Solve $\lfloor \sqrt x +\sqrt{x+1}+\sqrt{x+2}\rfloor=x$ $$\lfloor \sqrt x +\sqrt{x+1}+\sqrt{x+2}\rfloor=x$$ 
I tried to solve this equation.
   First thing is $\lfloor \sqrt x +\sqrt{x+1}+\sqrt{x+2}\rfloor \in \mathbb{Z} $ so $x \in \mathbb{Z}$
second $$\sqrt x +\sqrt{x+1}+\sqrt{x+2} \geq \sqrt 0 +\sqrt{0+1}+\sqrt{0+2} \\\to x \in \mathbb{N}$$ so we can check $x=1,2,3,4,5,6,7,8,9,\ldots$ by a MATLAB program.  I checked the natural numbers to find solution. I found $x=8,9$ worked here.
Now my question is about somehow an analytical solving of the equation, or another idea. Can any one help me? Thanks in advance.  

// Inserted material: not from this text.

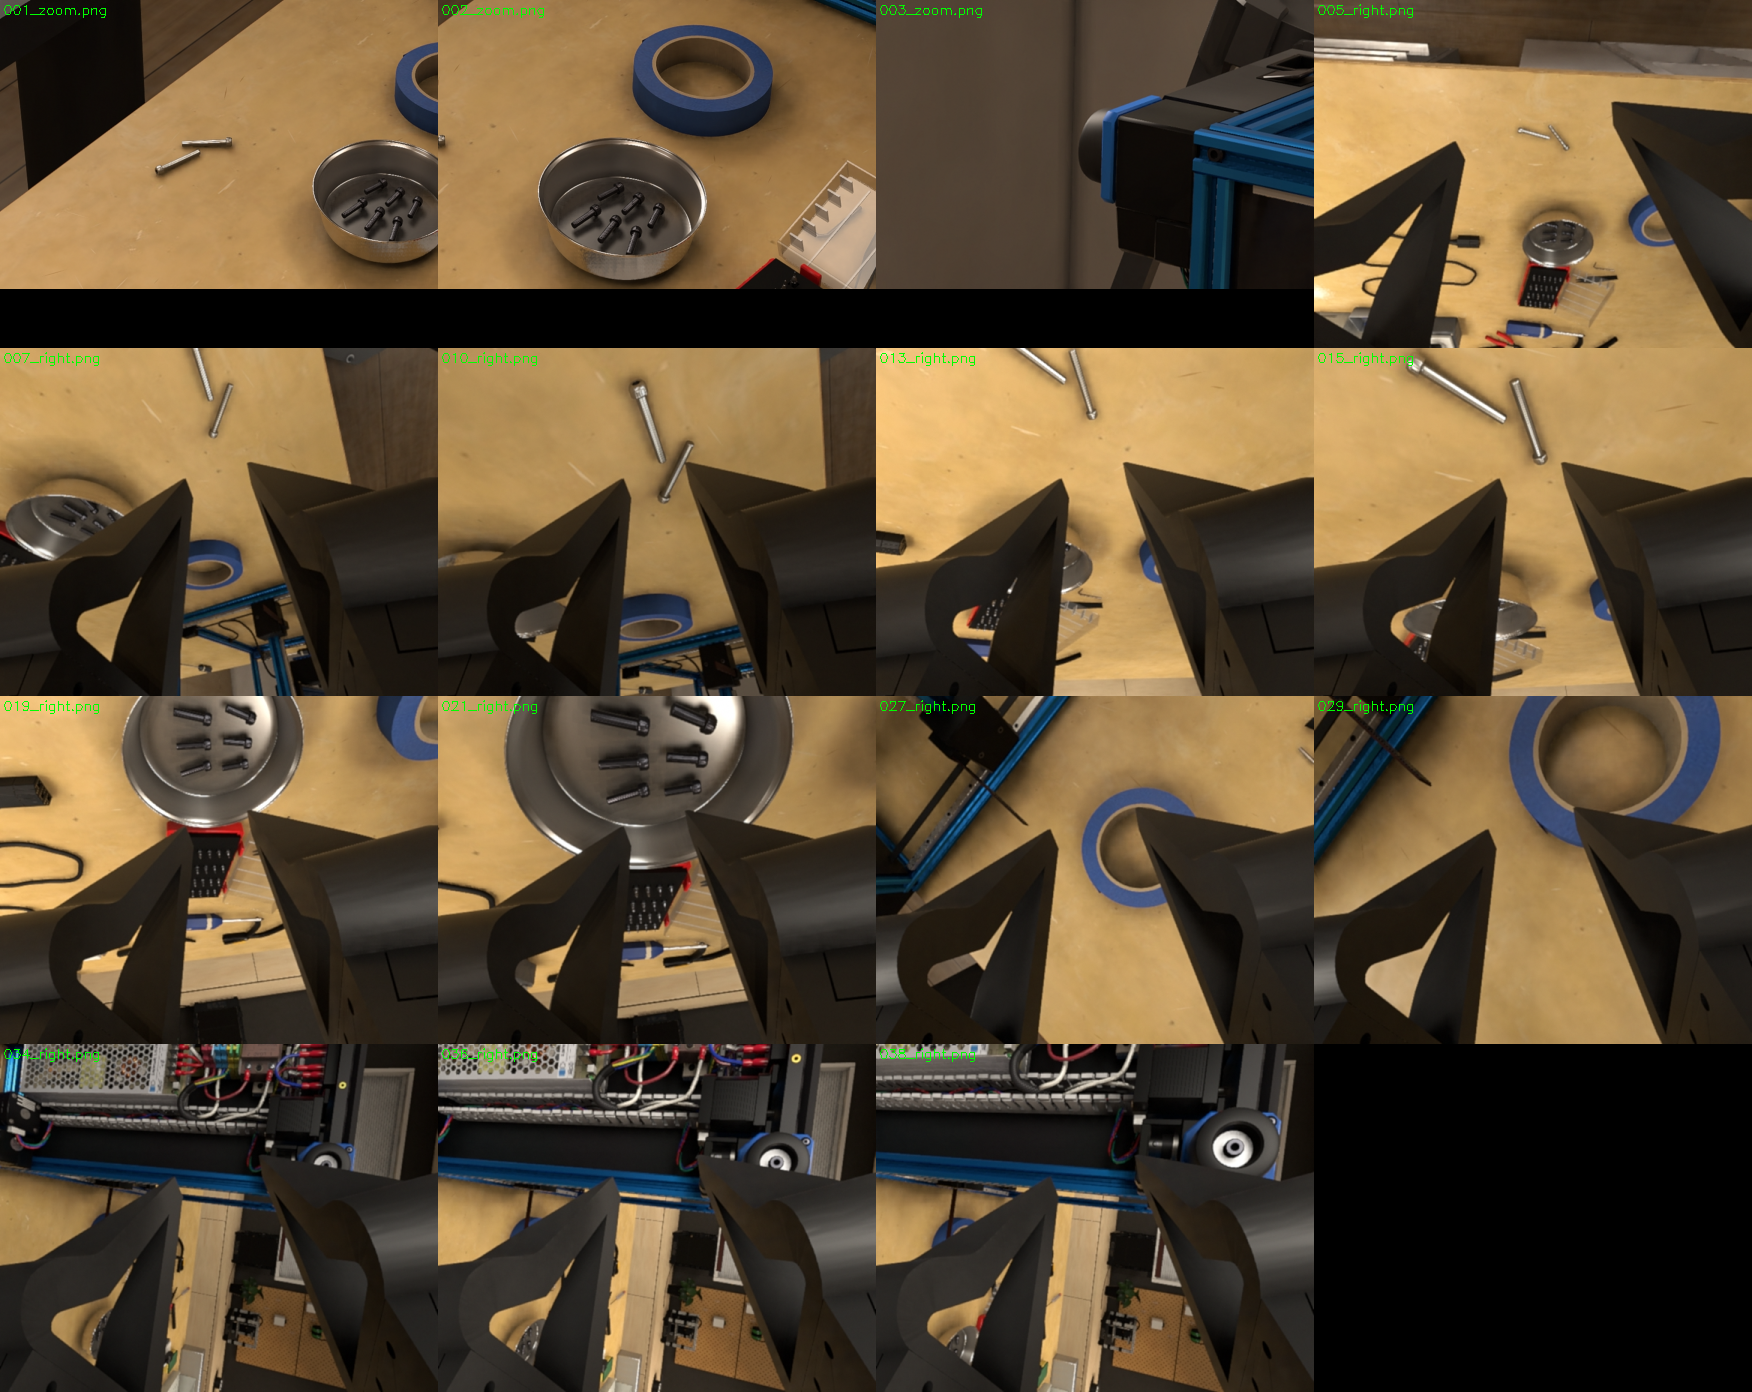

 A: This is a little plodding, but $x\in\mathbb{Z}$ and $x\ge0$ (required in order for $\sqrt x$ to be real) tells us
$$x\ge\lfloor\sqrt0+\sqrt1+\sqrt2\rfloor=\lfloor2.414\rfloor=2$$
which tells us
$$x\ge\lfloor\sqrt2+\sqrt3+\sqrt4\rfloor=\lfloor5.145\rfloor=5$$
which tells us
$$x\ge\lfloor\sqrt5+\sqrt6+\sqrt7\rfloor=\lfloor7.331\rfloor=7$$
which tells us
$$x\ge\lfloor\sqrt7+\sqrt8+\sqrt9\rfloor=\lfloor8.474\rfloor=8$$
Finally, we see that if $x\ge10$, then the function $f(x)=\sqrt x+\sqrt{x+1}+\sqrt{x+2}-x$ is negative, since $f(10)=-0.056997...$ and
$$f'(x)={1\over2\sqrt x}+{1\over2\sqrt{x+1}}+{1\over2\sqrt{x+2}}-1\lt{3\over2\sqrt 9}-1=-{1\over2}\lt0$$
so we cannot have $x\le\sqrt x+\sqrt{x+1}+\sqrt{x+2}$, which is required in order to have $x=\lfloor\sqrt x+\sqrt{x+1}+\sqrt{x+2}\rfloor$, for $x\ge10$.  This leaves the two possibilities $x=8$ and $9$, which do solve the equation.
A: You can use inequalities to simplify your problem. 
Since $\lfloor x \rfloor \le x$. Therefore we've 
\begin{align}
x&= \lfloor \sqrt x+\sqrt {x+1}+\sqrt{x+2} \rfloor \\
&\le \sqrt x+\sqrt {x+1}+\sqrt{x+2} \\
&\le 3\sqrt {x+2}\\
\end{align}
$$\implies x^2 \le 9(x+2) \; ; x \in \mathbb Z$$
This gives us the range $x \in [-1,10] \tag1$.
Also $\lfloor x \rfloor \ge x-1$. Therefore we've
\begin{align}
x&= \lfloor \sqrt x+\sqrt {x+1}+\sqrt{x+2} \rfloor \\
&\ge  \sqrt x+\sqrt {x+1}+\sqrt{x+2} \color{red}{-1}\\
&\ge 3\sqrt {x}-1\\
\end{align}
$$\implies x+1 \ge 3\sqrt x$$
$$\implies x^2-7x+1\ge 0 \, ; x \in \mathbb Z$$
This gives us $x \in (-\infty, 0]\cup [7,\infty)\tag2$ 
Taking intersection of $(1)$ and $(2)$, and taking care of domain, I.e. $x\ge 0$, we get
$$\color{blue}{x \in \{0,7,8,9,10\}}$$
Now you can check for $x=0,7,8,9,10$, which is quite easy now.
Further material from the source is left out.